6. Mears Ltd v Shoreline Housing Partnership Ltd

Principle: Specific accounting methodologies agreed in SPA override general accounting standards.
Significance: Demonstrates supremacy of contractual accounting framework.

7. BNP Paribas SA v Trattamento Rifiuti Metropolitani SpA

Principle: Courts will not rewrite poorly drafted commercial bargains.
Significance: Parties bear risk of unclear completion account drafting.

5. Key Governance Principles Emerging from Case Law

1. Contractual Primacy

The SPA governs completely. Courts do not import external accounting rules unless incorporated.

2. Expert Finality

If accountant acts as expert:

No appeal on merits

Only limited challenge grounds

3. Jurisdictional Limits

Experts cannot decide legal construction unless expressly authorized.

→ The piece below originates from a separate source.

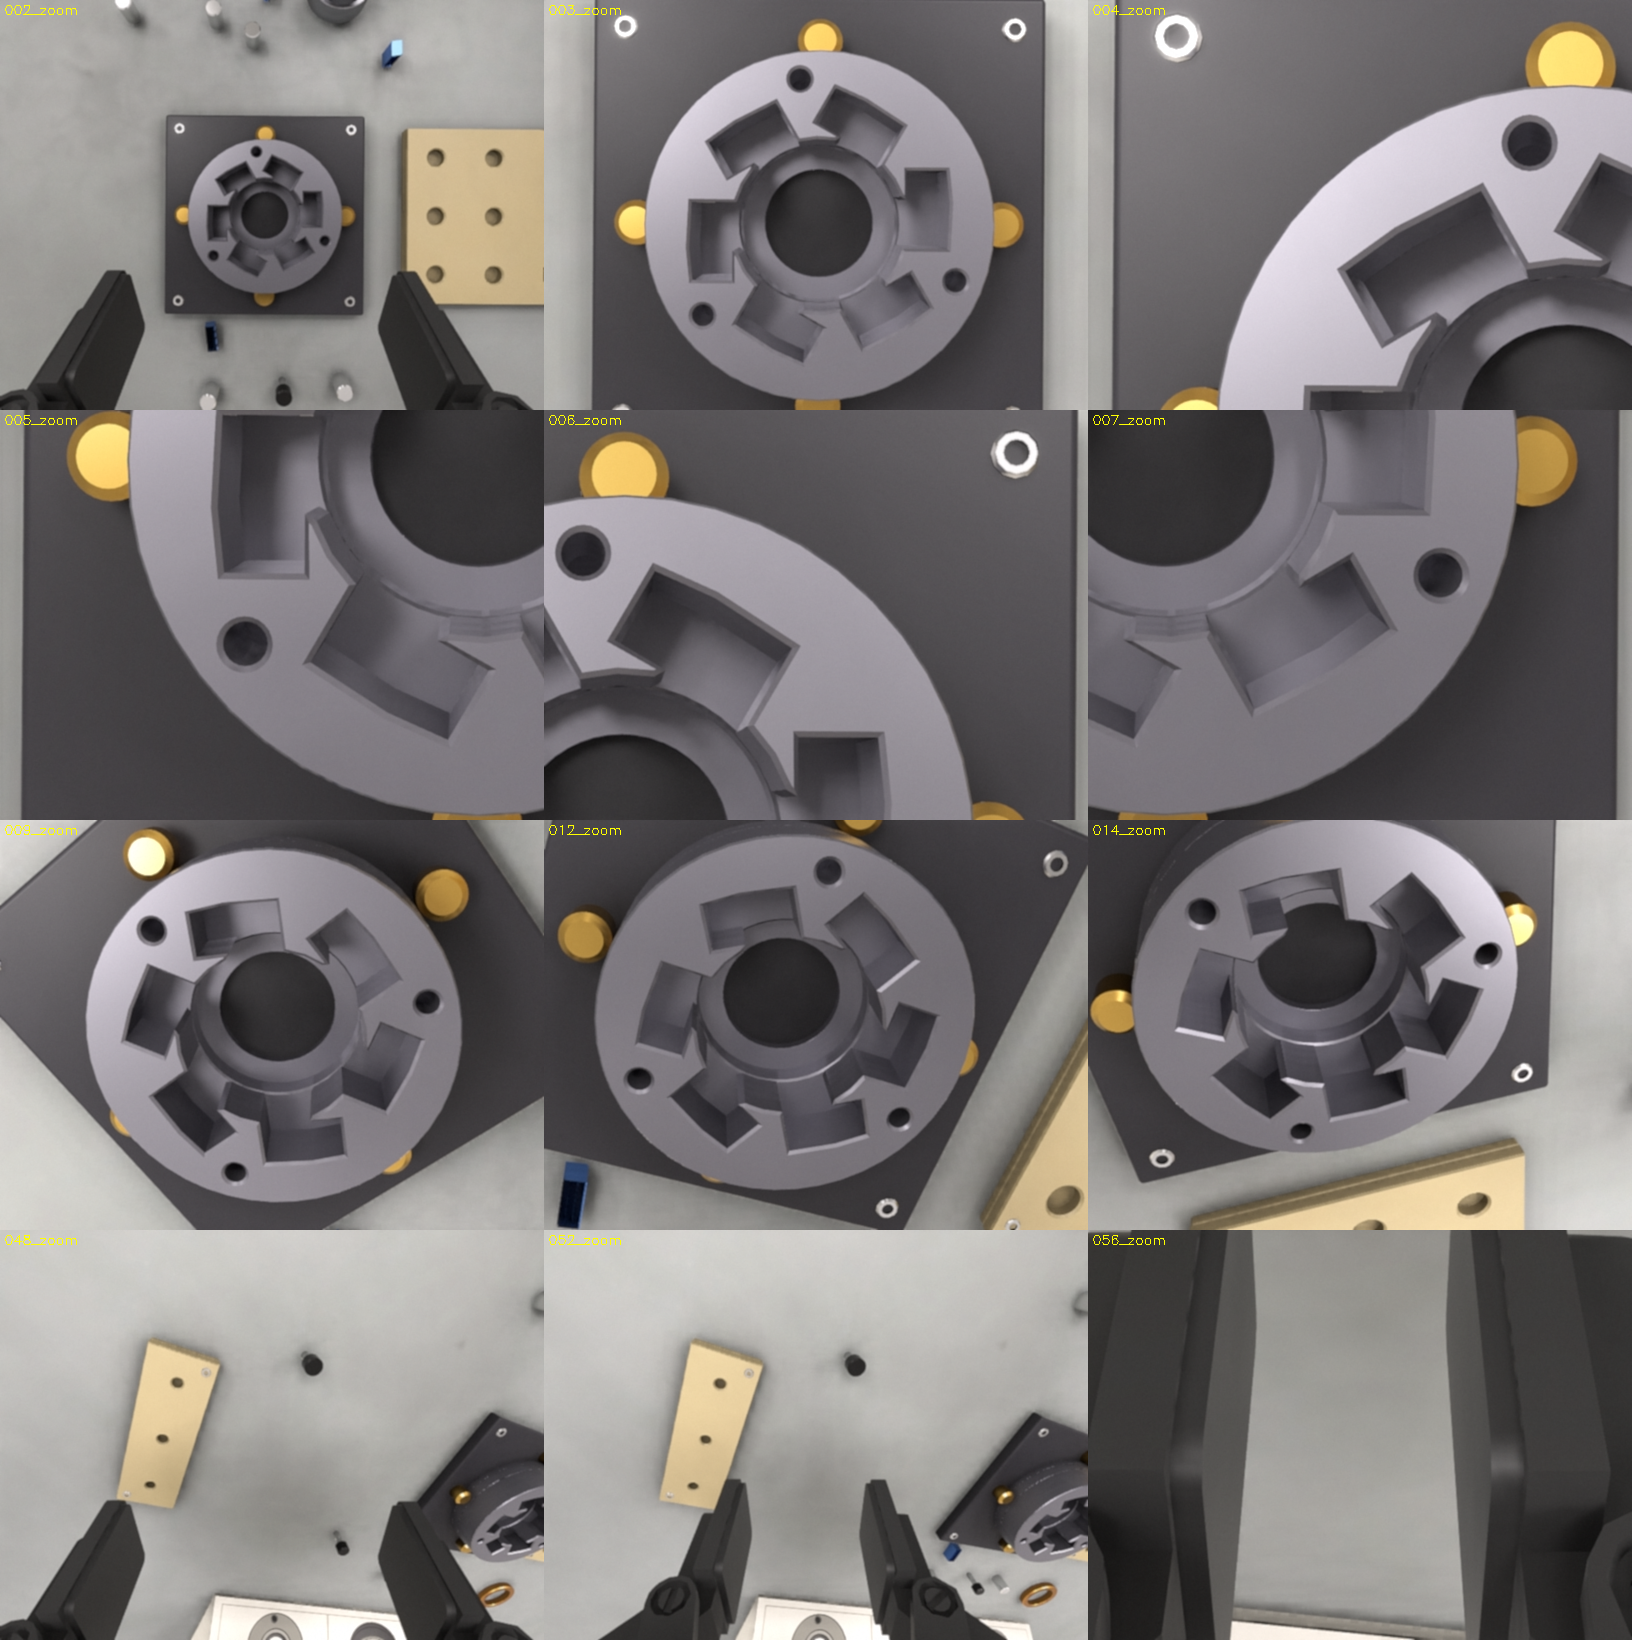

4. Hierarchy Clauses Are Critical

Typical hierarchy:

Specific SPA provisions

Agreed accounting policies

Historical practices

GAAP/IFRS

Misalignment creates disputes.

6. Common Dispute Areas

Working capital adjustments

Classification of debt vs operational liability

Provisions and contingencies

Revenue recognition

Intercompany balances

7. Governance Safeguards in Drafting

To reduce disputes, SPAs should:

Clearly define accounting standards hierarchy

Specify expert vs arbitrator role

Limit scope of expert determination

Define manifest error standard (if any)

Include illustrative examples of calculations

Specify time limits for objections

8. Completion Accounts vs Locked-Box Governance

FeatureCompletion AccountsLocked-Box
Price certaintyPost-completion adjustmentFixed at signing
Litigation riskHigh if poorly draftedLower but risk of leakage claims
Financial transparencyRequires closing balance sheetBased on historical accounts
Governance complexityHigherModerate

9. Risk Management in Corporate Governance

Boards must ensure:

Finance team alignment with SPA terms

External audit support where required

Early dispute identification

Documentation of accounting judgments

Poor governance may lead to:

Price erosion

Prolonged litigation

Reputational harm

10. Conclusion

Completion accounts governance is fundamentally a contractual risk allocation mechanism in M&A transactions.

Judicial authorities consistently emphasize:

Strict adherence to agreed accounting hierarchy

Finality of expert determinations

Limited judicial intervention

Clear separation between accounting disputes and legal construction issues

Effective governance requires careful drafting, financial discipline, and procedural clarity to prevent costly post-completion disputes.